47. "Barışma"

10.3K 472 350
                                    

Rubby'nin Ağzından

Aynada kendi kendime yavşama olayıma devam ederken zil çaldı. Malum, 14 Şubat yaklaşıyor.

Tabii insan yoklukta olunca.

İç sesimi umursamayarak merdivenlerden indim ve kapıyı açtım. Karşımda peluş bir öküz duruyordu.

Hayır, Justin'den bahsetmiyorum. Gerçekten oyuncak bir öküz duruyordu.

Öküzü tutan kişi suratını gösterdiğinde Justin'in olmasını umut ettiğim ifadenin Ben'e ait olduğunu görünce moralim bozuldu.

"Bak," dedim ellerimi Ben'in omzuna koyarken.

"Aramızda geçen şeyler, sadece tek seferlik bir yemekti. Tamam mı? Seni kırmamak için geldim ona da. Sülük gibi yapışma hemen."

Gözlerini devirdi.

"İnsan bir içeriye davet eder Rubby. Misafirin gelmiş değil mi?"

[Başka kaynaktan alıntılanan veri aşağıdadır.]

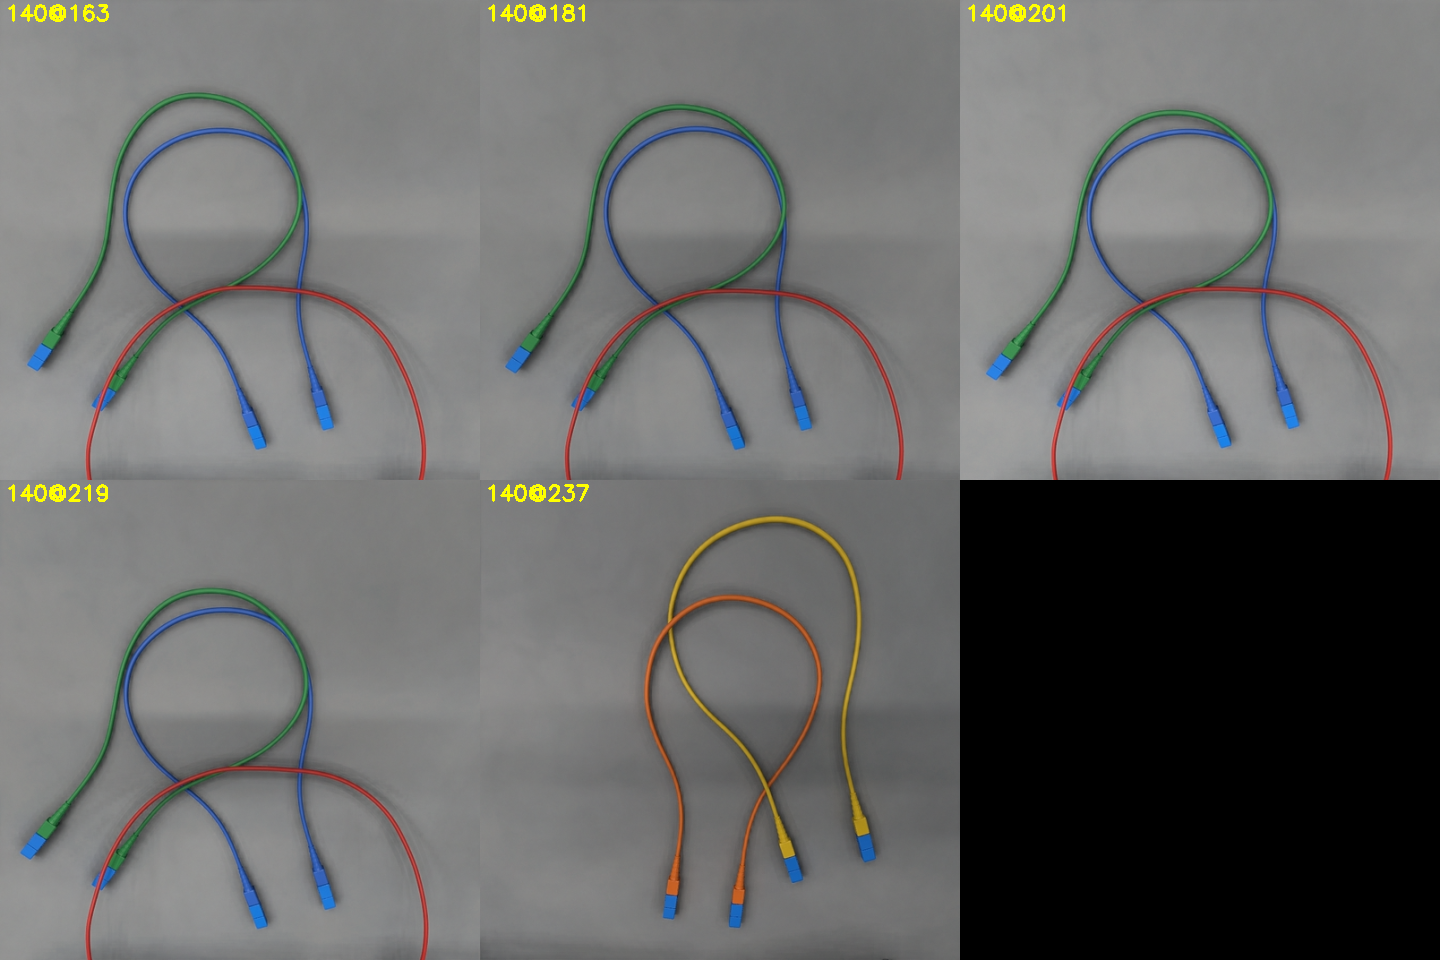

Beni iterek salondaki en sevdiğim koltuğuma yayıldığında kaşlarımı çatarak onu süzdüm. Ona olan bakışlarımı görünce derin bir nefes aldı ve sanki ona çok zor gelen bir konuşma yapacakmışçasına bana baktı.

"Bak Ruby, biliyorum bana aşıksın. Başlarda ben de sana karşı boş değildim ama benim bir sevgilim var. Bunu ona yapamam. Addison'la daha yeni çıkmaya başladık."

Kaşlarımı çatarak ona baktım. Ben-Addison. Addison-Ben. BenSon.

Addison'ın gerizekalı olduğunu biliyordum da, bu kadar olabileceğini hiç düşünmemiştim.

"Justin'in haberi var mı?" diye sordum hızla.

"Bilmiyor."

Omuz silktiğinde devam etti.

"Zaten öğrense siker beni herhalde. Önce sen, sonra Addison. Ee, tabi ondan daha yakışıklı, daha karizmatik, daha seksi ve daha tapılası birinin olduğunu öğrenince sinirlenmesi normal."

Dediğini umursamayarak sabahtan beri aklımda olan soruyu sordum.

"Madem yavşamayacaksın, neden geldin?"

"Victoria's Secret'ın tekrarı varmış. Elektrik faturası çok gelmesin diye senden izleyeyim dedim."

Tam kanalı değiştirip VS showu açtığında kapı çaldı

 Karşımda Justin'i görmemle hem kızgın, hem mutlu, hem heyecenlı, hem şaşırmış, hem üzgün, hem düşünceli hem de aç hissettim.

Çünkü ben her zaman açım.

Kapıyı tutarak kendi suratına hızla çarptı.

Evet Justin kapıyı kendi suratına çarptı.

Ve gene evet bu sahne bana bir yerlerden tanıdık geliyor.

Zili tekrar çaldığında gözlerimi devirerek kapıyı açtım.

"İçinde kalmasın diye kapıyı suratıma çarptım." dedi açıklama yaparak.

"Manyak mısın Justin?"

Tek kaşımı kaldırıp onu süzdüğümde dişlerinin arasından mırıldandı.

"Bana öyle bakma, korkuyorum."

"Nasıl bakmayayım?"

Bu sefer iki kaşımı birden kaldırıp merakla sorduğumda içimi eritecek türden bir cevap verdi, ama çaktırmadım tabii ki.

"Bana karşı hiç bir duygu hissetmiyormuş gibi bakma Ruby. Sanki beni hiç sevmiyormuşsun ya da sevmemişsin gibi bakma. Seni kaybetmekten korkuyorum."